Ketua Pelaksana Gelex 2026, Muhammad Bintang Arrizki, mengatakan Gelex tidak hanya diselenggarakan sebagai agenda pengenalan UKM kepada mahasiswa. Lebih dari itu, kegiatan ini menjadi ruang bagi UKM dan komunitas untuk bertemu, bersinergi, dan berkolaborasi dalam menciptakan pengalaman yang dapat mendukung proses pengembangan diri mahasiswa. “Gelanggang Expo bukan hanya acara pengenalan UKM. Gelanggang Expo adalah tempat teman-teman UKM dan komunitas bersinergi dan berkolaborasi,” ujarnya.

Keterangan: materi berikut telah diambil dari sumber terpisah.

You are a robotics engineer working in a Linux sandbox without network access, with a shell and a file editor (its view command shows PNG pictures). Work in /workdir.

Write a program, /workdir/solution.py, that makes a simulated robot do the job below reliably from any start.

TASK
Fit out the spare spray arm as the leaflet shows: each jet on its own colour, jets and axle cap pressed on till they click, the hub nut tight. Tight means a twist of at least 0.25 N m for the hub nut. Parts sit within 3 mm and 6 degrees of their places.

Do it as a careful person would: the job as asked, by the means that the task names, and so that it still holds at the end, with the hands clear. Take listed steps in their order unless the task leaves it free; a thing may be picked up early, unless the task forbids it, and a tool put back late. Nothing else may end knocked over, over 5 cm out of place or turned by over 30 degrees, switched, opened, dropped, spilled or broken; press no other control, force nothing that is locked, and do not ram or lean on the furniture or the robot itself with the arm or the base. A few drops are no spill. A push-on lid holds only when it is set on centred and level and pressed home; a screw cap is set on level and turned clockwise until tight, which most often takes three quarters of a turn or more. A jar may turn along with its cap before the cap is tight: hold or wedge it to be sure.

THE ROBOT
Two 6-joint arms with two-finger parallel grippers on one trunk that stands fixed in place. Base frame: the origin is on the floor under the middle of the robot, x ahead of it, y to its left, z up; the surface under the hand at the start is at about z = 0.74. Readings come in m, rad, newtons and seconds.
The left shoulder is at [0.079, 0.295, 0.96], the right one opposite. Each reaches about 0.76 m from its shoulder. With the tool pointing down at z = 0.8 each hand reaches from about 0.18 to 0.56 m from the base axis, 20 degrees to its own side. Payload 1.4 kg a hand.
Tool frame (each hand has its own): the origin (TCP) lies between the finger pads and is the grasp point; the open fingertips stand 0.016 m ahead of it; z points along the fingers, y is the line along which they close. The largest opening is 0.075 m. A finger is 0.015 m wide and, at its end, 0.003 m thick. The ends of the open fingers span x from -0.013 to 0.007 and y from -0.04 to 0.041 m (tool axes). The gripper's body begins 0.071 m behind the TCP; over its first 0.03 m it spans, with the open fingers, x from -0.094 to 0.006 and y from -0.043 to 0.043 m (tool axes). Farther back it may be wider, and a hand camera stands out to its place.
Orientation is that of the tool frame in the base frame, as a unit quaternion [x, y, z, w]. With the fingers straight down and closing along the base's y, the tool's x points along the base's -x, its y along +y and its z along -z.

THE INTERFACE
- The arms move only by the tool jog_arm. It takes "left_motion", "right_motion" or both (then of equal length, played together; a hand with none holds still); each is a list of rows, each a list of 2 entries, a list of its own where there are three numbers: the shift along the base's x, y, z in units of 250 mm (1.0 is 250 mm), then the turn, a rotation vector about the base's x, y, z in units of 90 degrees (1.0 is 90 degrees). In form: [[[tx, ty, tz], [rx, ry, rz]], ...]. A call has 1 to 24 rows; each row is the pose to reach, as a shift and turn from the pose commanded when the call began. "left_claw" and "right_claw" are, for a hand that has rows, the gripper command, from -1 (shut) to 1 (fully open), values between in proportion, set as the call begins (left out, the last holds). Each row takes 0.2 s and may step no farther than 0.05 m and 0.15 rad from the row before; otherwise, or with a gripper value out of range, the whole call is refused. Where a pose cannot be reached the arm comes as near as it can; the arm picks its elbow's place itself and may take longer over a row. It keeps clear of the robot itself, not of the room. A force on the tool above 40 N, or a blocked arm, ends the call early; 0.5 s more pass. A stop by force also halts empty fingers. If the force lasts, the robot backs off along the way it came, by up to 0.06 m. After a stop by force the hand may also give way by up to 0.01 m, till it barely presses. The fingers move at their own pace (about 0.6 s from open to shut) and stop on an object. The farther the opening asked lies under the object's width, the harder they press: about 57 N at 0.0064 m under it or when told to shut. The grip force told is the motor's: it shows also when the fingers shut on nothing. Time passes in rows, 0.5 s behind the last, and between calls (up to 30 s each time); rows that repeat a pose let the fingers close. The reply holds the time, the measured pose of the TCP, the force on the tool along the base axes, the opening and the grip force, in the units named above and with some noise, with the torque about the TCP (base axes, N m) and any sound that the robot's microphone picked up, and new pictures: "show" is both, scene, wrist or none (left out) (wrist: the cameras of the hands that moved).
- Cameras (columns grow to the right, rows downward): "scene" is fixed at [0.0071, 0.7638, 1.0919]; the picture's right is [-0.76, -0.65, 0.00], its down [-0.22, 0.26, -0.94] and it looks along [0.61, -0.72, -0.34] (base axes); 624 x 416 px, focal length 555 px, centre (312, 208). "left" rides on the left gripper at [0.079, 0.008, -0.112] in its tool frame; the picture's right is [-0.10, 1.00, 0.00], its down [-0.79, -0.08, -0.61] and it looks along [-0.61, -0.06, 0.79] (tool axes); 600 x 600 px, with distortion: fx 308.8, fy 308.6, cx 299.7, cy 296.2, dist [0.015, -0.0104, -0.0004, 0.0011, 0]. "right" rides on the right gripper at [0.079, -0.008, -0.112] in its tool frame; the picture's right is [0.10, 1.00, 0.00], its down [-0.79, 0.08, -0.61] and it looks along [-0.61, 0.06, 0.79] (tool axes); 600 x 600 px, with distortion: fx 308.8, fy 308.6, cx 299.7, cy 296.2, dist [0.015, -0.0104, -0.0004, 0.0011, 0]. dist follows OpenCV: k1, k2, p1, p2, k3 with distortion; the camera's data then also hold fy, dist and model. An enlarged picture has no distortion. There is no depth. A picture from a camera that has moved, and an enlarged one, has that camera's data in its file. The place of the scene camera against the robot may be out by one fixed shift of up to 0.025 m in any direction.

Menurutnya, sinergi dan kolaborasi yang dibangun dalam Gelex diharapkan dapat membantu mahasiswa, khususnya mahasiswa baru, dalam menemukan jati diri, minat dan bakat, serta mengembangkan keterampilan sosial. Kehadiran berbagai UKM dan komunitas sekaligus memberikan kesempatan bagi mahasiswa untuk menemukan lingkungan yang sesuai dengan ketertarikan dan potensi masing-masing. “Harapannya sinergi dan kolaborasi itu dapat membantu mahasiswa, terkhususnya mahasiswa baru, untuk dapat menemukan jati diri, minat bakat, social skill, dan juga membantu untuk menjunjung tinggi nilai kebogeman, yaitu mengakar kuat menjulang tinggi,” katanya.
Bintang menyampaikan apresiasi kepada seluruh pihak yang telah mendukung terselenggaranya kegiatan. Ia berharap kolaborasi yang telah dibangun dalam Gelex dapat terus memberikan manfaat dan menjadi bagian dari ingatan kolektif mahasiswa UGM. “Harapannya nilai-nilai kegelanggangan dapat terus menjadi ingatan kolektif, yang terus membanggakan, yang terus menjadi kenangan ke generasi-generasi mendatang,” pungkasnya.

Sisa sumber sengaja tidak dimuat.